Pour ne rien gâcher et pour bien démontrer qu’ils sont désormais l’autre nation indispensable, selon l’expression appliquée jadis par Madeleine Albright aux USA, les Chinois ont conclu, au cours du mois de novembre, le Regional Comprehensive Economic Partnership (RCEP), un vaste partenariat régional économique global qui compte quinze pays autour de l’Océan pacifique et intègre des Etats traditionnellement alliés des Etats Unis comme le Japon, l’Australie ou la Corée du Sud. Outre la densité de sa population, le RECEP représente à peu près 40% du commerce mondial.
La question qui tue …
Dès lors on comprend mieux la campagne médiatique vantant les vaccins occidentaux, même couteux et nécessitant une importante logistique dont ne dispose pas la grande majorité des pays, et sournoisement méprisante pour les vaccins chinois et accessoirement russes. Pour semer le doute et le scepticisme, les milieux politico-pharmaco-médiatiques souvent n’hésitent pas à recourir à l’autorité scientifique d’experts et de spécialistes médicaux dont la pandémie a mis à nu les accointances de nombre d’entre eux avec ces même milieux. De ce grand pugilat à l’échelle planétaire entre les éléphants dont pâtit en premier lieu l’herbe, émerge la question qui nous intéresse, nous marocains : pourquoi un pays comme le Maroc opterait-il pour l’un, la Chine en l’occurrence, plutôt que pour l’autre ?

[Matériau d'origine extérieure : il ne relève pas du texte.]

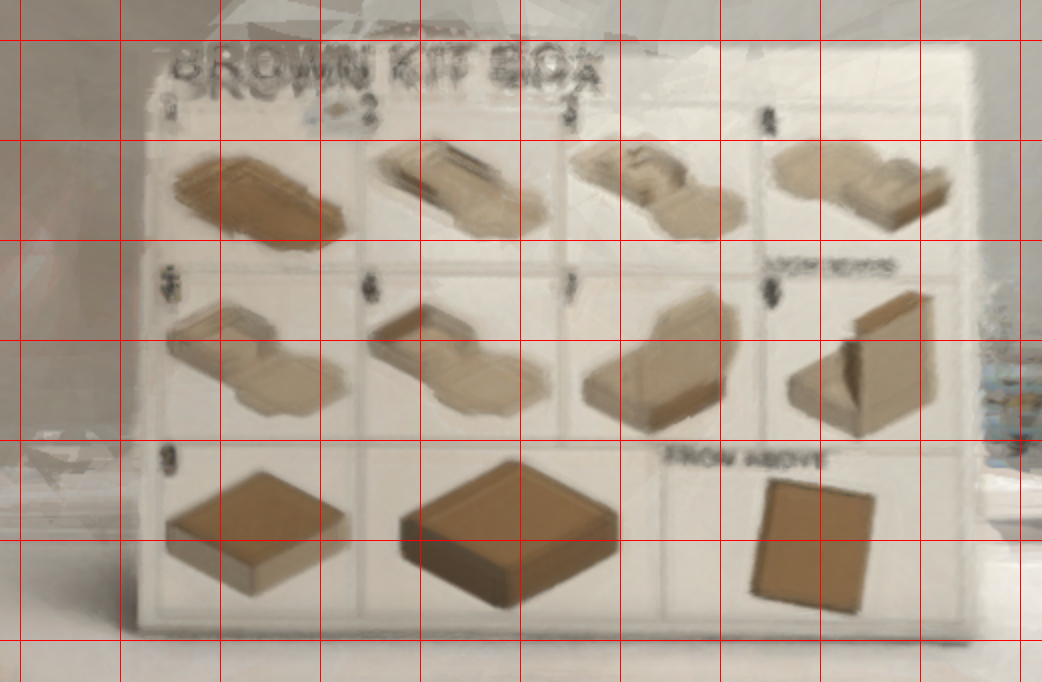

En concluant des accords avec Pékin, outre l’avantage prix, Rabat compte non seulement se faire servir parmi les premiers, mais escompte en devenir fabricant et à terme servir de plateforme pour d’autres pays, essentiellement en Afrique. Ce qui induit l’autre question, vitale celle-ci, qui tue, ou au contraire fait vivre : Qu’est-ce qui garantit que le vaccin chinois ne fera pas du Maroc à la fin le dindon de la farce, si par malheur il s’avère inopérant ou, pire, globalement nocif ? On peut espérer, en premier lieu, que nos scientifiques se sont entourés d’un maximum de précautions. Mais, au-delà de l’aspect médical du produit, c’est ce que comportent son succès ou son échec pour la Chine qui constitue une certaine assurance bien meilleure que le pari de Pascal. Dans cette affaire, Pékin joue gros. Il mise rien de moins que son pouvoir de séduction et d’attraction, en un mot son soft power, qu’il a mis beaucoup de temps, énormément d’argent et autant de patience à construire. Et qui risque tout simplement de partir en fumée plus vite qu’il n’est arrivé si son vaccin se transforme en bide. Ce sera un fiasco dont la Chine ne se relèvera pas de sitôt.